After eight years of working tirelessly to ensure that nobody ever forgets what her family looks like for one split second, it’s finally time for Kris Jenner to shine. Four sisters!
For one brief episode in the sun, the focus shifted to Kris’ short-lived (already cancelled, like you’re surprised) daytime talk show hellscape, the aptly named Kris. She’s over the moon about her new gig, which she repeatedly tells the camera is her ultimate dream come true.
Her best friend Kathy Lee Gifford (!!) is on deck to dole out advice on the day of the first episode. But where she’s lacking support is in the family department. They’re all happy for her, of course, but everyone is treating her with mild boredom and bemusement. “Aw, cute show. That’s nice, mom” kind of stuff. Kourtney and Scott admit at dinner that they don’t even watch the program, which seems a bit much. Sure, Kris is The Worst, but she’s also Kourtney’s mother; they (and the rest of the family) need to at least pretend like they care.
While Kris is busy being an 80s businesswoman, Bruce plans a family roadtrip to the desert in an RV. The fun family members are all on board to go: Brandon, Leah, Kendall, Kylie, Khloe and Rob. Khloe is psyched to go because she needs a distraction from her problems at home. She’s also got something planned – since she and her siblings are obsessed with alien abductions, they’re going to hijack the roadtrip from Bruce and take the RV to Area 51.
The roadtrip is normal family fodder with a Kardashian twist. Normal families might take a fun trip to Area 51 to check out hokey alien rumors and see the place for themselves. The Kardashian-Jenner version of this trip involves hiring a man named Travis Walton, who was literally abducted by aliens in the 70s, to take them to the spot for a more personal experience. The whole gang is enthralled by his tale, save for Bruce, who is still being a baby about his camping trip being changed.
It’s extra sad when Walton reveals that Bruce is his hero, and he was looking forward to meeting him. Bruce, this man has been abducted by aliens and he’s excited about meeting you. Buck up. The rest of the trip is loads of fun, albeit (real) alien-free, but Khloe is getting weighed down by a big burden back in LA.

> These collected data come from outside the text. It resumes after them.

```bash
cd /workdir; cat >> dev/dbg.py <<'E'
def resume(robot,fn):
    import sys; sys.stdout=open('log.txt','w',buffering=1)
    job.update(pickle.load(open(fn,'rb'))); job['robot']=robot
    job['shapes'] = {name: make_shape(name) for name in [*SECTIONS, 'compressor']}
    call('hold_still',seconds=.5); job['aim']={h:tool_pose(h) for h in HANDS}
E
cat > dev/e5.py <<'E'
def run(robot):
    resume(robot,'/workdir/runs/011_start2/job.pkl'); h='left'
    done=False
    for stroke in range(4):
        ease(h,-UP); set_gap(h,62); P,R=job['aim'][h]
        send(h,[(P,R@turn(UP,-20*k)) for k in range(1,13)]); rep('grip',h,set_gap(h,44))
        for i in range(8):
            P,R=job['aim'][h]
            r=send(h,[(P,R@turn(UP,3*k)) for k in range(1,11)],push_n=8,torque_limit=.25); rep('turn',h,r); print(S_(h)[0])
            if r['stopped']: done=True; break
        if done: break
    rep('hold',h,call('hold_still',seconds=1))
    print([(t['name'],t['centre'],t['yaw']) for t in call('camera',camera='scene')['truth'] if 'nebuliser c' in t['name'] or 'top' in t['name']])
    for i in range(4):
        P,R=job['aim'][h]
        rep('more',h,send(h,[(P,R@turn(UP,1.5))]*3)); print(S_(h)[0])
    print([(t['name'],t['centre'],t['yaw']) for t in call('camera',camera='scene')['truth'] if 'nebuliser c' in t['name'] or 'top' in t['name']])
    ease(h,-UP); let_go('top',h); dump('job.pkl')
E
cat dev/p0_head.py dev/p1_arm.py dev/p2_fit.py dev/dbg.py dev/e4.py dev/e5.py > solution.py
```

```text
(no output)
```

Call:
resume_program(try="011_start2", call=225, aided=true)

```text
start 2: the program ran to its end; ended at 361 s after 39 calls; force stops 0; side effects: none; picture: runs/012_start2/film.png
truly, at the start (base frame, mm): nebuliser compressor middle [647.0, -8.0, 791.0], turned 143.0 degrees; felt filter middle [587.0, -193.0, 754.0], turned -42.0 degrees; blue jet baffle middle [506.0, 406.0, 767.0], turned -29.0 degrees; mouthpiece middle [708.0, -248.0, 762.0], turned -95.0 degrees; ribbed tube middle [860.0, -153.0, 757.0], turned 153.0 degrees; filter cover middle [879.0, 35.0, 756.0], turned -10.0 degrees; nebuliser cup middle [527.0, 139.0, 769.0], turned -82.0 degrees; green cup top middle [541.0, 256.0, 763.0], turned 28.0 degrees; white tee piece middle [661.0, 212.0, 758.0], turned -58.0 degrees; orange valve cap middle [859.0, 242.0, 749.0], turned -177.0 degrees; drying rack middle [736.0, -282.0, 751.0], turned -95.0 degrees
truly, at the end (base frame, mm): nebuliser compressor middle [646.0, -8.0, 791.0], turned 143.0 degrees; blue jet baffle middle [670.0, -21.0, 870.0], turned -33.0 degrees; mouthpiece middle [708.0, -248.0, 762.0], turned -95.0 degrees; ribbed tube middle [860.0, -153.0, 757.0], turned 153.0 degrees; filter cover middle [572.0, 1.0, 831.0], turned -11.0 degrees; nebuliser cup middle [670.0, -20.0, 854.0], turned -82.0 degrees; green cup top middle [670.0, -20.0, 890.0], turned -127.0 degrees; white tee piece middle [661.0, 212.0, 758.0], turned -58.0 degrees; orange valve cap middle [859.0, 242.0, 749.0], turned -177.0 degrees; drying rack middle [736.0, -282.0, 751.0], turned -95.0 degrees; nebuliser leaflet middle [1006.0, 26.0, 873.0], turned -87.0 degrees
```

Lamar calls Khloe constantly while she’s away, but she feels that if she ignores him, he won’t have anyone else. Still, it’s a bit much and she rightfully declines a couple calls. Then he calls Bruce – to check if Khloe’s actually with him on the trip. Wow, dude. The group is visibly uncomfortable about this call, and Khloe looks like she’s about to burst into tears.
As they’re driving home, Khloe gets another call – this time from her assistant – saying that Lamar wasn’t at the house that morning, and is no longer answering his phone. Khloe casually, and wearily, remarks that this isn’t the first time that it’s happened. For her sake, the family shrugs it off, but they’re all reeling.
In happier news, Kim heard about Kris’ hurt feelings (since they live in the same house) and decided to give her mother’s show her official stamp of support. Despite being self-conscious and uncomfortable post-pregnancy, Kim records a video to play on Kris. It’s very sweet, but it’s also kind of hilarious that Kris mentions it about eighth on her list of nice things that her family wound up doing for her to support her show during its run. It’s the thought that counts, Kimmy.
Again, with the not-so-subtle mentions of drug addicts who aren’t Lamar but might as well be. This time it was Kendall and Khloe talking about Cory Monteith’s death, and we got to hear Bruce’s thoughts about addicts being horrible selfish people who need to take responsibility for their choices. What a convenient conversation to have with Khloe!
Man, Kris did not go down well, did it? In what – 10ish episodes – she had Khloe co-host twice, Scott co-host once, Kanye on as a guest, Kim do the video message, Bruce as a guest and Kendall and Kylie for a fashion segment. That’s rough.